At Ballarat’s UFS pharmacies, the real-time prescription monitoring system raises an orange or red warning flag several times an hour to alert pharmacists that a prescription has the potential to cause harm.
UFS head pharmacist Peter Fell said the first weeks of the scheme identified many ‘doctor shoppers’ who visit different GPs to get prescriptions for their drug of choice.
“Every time a GP or hospital prescribes drugs that are high risk or have high abuse potential, it goes in to a database and each time we have contact with a patient to dispense that script it goes in to the database,” Mr Fell said.
“A set of triggers in the database identifies patients at risk or patterns of potentially risky use and a green, orange or red flag pops up on the software,” he said.
The SafeScript program monitors Schedule 8 medicines such as morphine, oxycodone, codeine, diazepam, Stillnox, and many drugs used to treat anxiety.
Multiple prescribers, multiple pharmacies or high levels of strong painkillers may trigger a warning, prompting pharmacists to look in to the patient’s history and talk to them before deciding whether to dispense the medication.
As well as eradicating doctor shopping among those dependent on prescription medication, the system can also help identify developing addictions or potential black market use.

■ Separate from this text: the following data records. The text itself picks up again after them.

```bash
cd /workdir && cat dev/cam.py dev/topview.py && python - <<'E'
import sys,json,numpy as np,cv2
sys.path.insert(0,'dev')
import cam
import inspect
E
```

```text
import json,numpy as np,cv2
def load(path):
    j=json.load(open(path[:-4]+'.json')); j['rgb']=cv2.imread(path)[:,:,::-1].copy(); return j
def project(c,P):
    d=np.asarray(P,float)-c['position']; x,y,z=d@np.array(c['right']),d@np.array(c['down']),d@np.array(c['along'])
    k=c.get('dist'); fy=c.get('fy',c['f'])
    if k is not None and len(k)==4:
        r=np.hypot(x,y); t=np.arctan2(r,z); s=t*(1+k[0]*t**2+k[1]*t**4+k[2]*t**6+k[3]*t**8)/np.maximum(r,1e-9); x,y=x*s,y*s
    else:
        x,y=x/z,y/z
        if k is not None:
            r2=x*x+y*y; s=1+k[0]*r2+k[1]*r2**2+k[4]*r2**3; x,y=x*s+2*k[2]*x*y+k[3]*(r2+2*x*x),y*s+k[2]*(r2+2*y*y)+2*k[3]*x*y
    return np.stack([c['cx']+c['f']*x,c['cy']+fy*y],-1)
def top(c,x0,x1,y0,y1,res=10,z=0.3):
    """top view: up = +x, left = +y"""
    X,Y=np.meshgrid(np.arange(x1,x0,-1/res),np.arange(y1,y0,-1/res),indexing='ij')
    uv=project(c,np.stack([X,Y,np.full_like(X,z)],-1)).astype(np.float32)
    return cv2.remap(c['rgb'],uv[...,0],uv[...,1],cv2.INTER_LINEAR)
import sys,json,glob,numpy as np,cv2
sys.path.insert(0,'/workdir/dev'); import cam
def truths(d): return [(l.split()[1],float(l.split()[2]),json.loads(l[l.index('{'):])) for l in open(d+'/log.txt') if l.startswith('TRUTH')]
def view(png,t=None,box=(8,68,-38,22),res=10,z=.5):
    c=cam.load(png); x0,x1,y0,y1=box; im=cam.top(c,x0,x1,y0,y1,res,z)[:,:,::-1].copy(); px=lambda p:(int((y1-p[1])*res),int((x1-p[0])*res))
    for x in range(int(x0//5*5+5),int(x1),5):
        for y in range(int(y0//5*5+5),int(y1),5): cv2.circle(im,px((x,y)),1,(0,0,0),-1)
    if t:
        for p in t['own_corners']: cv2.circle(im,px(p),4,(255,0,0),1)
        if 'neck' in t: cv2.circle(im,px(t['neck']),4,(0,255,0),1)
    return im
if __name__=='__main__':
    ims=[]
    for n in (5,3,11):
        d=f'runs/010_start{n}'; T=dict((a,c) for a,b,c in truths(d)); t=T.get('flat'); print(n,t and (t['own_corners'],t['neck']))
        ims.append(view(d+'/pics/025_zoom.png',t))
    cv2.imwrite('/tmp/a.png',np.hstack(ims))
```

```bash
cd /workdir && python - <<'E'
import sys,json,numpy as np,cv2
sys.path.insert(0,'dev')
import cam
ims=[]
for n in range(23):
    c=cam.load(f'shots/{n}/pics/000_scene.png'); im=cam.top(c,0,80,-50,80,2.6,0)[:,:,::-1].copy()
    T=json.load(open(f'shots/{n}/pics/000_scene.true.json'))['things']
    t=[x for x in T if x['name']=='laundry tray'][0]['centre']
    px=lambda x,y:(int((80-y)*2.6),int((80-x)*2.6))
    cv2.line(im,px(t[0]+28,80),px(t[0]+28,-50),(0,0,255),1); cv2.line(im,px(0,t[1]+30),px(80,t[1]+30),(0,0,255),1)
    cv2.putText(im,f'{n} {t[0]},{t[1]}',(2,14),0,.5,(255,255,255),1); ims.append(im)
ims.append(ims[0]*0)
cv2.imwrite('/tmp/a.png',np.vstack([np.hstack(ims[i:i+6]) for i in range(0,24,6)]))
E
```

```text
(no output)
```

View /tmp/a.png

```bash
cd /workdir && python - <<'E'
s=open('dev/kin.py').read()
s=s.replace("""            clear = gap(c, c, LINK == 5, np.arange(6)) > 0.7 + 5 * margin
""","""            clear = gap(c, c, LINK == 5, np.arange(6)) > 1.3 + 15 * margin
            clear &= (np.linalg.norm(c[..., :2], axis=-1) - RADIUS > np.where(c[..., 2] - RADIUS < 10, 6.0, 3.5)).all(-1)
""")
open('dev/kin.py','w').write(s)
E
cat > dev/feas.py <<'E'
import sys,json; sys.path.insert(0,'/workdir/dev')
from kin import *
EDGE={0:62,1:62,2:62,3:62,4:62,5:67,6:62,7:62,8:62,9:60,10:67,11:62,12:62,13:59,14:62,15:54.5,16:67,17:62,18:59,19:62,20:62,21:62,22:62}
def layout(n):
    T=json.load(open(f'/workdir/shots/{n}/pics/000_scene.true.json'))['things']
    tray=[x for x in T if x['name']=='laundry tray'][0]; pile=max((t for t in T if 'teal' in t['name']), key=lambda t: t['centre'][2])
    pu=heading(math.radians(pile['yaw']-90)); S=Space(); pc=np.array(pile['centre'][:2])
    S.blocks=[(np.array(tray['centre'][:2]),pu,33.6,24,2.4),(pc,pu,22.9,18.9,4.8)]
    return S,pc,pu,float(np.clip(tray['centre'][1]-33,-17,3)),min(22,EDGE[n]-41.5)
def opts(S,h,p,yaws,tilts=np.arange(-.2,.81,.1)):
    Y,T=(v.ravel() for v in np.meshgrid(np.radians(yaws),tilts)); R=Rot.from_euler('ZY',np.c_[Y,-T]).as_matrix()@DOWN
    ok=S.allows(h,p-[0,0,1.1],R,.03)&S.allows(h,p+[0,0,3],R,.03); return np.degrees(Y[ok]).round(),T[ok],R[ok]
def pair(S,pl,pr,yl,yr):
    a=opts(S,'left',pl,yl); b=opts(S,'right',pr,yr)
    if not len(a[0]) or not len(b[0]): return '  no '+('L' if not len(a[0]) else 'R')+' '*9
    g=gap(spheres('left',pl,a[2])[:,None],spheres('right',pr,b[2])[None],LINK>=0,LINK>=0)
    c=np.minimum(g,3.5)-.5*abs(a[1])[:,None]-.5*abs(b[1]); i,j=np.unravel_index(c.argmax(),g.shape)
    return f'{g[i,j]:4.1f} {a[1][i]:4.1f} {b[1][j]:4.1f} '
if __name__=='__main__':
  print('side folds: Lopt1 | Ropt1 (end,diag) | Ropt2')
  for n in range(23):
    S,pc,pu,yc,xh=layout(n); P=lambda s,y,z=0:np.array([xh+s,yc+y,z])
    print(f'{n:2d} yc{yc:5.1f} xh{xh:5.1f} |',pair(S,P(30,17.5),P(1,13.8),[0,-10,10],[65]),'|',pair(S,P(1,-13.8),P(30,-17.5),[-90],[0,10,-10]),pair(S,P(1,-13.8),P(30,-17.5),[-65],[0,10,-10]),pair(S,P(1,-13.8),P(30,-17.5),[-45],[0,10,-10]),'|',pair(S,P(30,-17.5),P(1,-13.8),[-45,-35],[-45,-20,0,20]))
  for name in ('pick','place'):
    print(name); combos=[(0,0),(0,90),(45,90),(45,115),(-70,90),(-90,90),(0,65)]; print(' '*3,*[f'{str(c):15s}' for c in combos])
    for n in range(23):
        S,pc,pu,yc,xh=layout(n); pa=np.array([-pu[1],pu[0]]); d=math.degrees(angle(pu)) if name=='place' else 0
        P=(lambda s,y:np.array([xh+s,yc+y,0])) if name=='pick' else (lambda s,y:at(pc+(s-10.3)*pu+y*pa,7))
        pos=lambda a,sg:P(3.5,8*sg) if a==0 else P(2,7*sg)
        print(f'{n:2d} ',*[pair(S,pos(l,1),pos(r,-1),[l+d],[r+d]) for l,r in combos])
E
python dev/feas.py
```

Mr Fell said recently a patient was “red flagged” and their prescription denied after they were found to be taking far more than the prescribed dose of dexamphetamine.
“The fact we refused it is recorded so if they take the prescription to another pharmacist they would have access to that record,” Mr Fell said.
More than 400 sites across the Western Victoria Primary Health Network, including Ballarat, Maryborough, Ararat and Stawell, are part of the SafeScript trial.
“It certainly adds to our workload because of the extra step in reviewing the patient history and speaking to the patient, but no pharmacist would refuse such a useful tool to make sure there is no misuse or misadventure,” he said.
There were 414 Victorian deaths from prescription medicine overdoses last year. Ballarat averaged 5.1 overdose deaths per 100,000 people each year between 2009-2016.
Accidental drug-related death in Australia is more than double the road toll and higher than death from heroin or illicit drug use.
The cutting-edge SafeScript system came online in Western Victoria at the start of October and will be rolled out across the state in April.
“We said SafeScript would save lives and that’s exactly what this cutting-edge program is doing. Prescription drug dependency can happen to anyone and the consequences can be tragic,” said health minister Jenny Mikakos.
“Now, health professionals can access real-time information about a patient’s prescription history – and discuss with them the risks of using dangerous amounts of prescription medication.”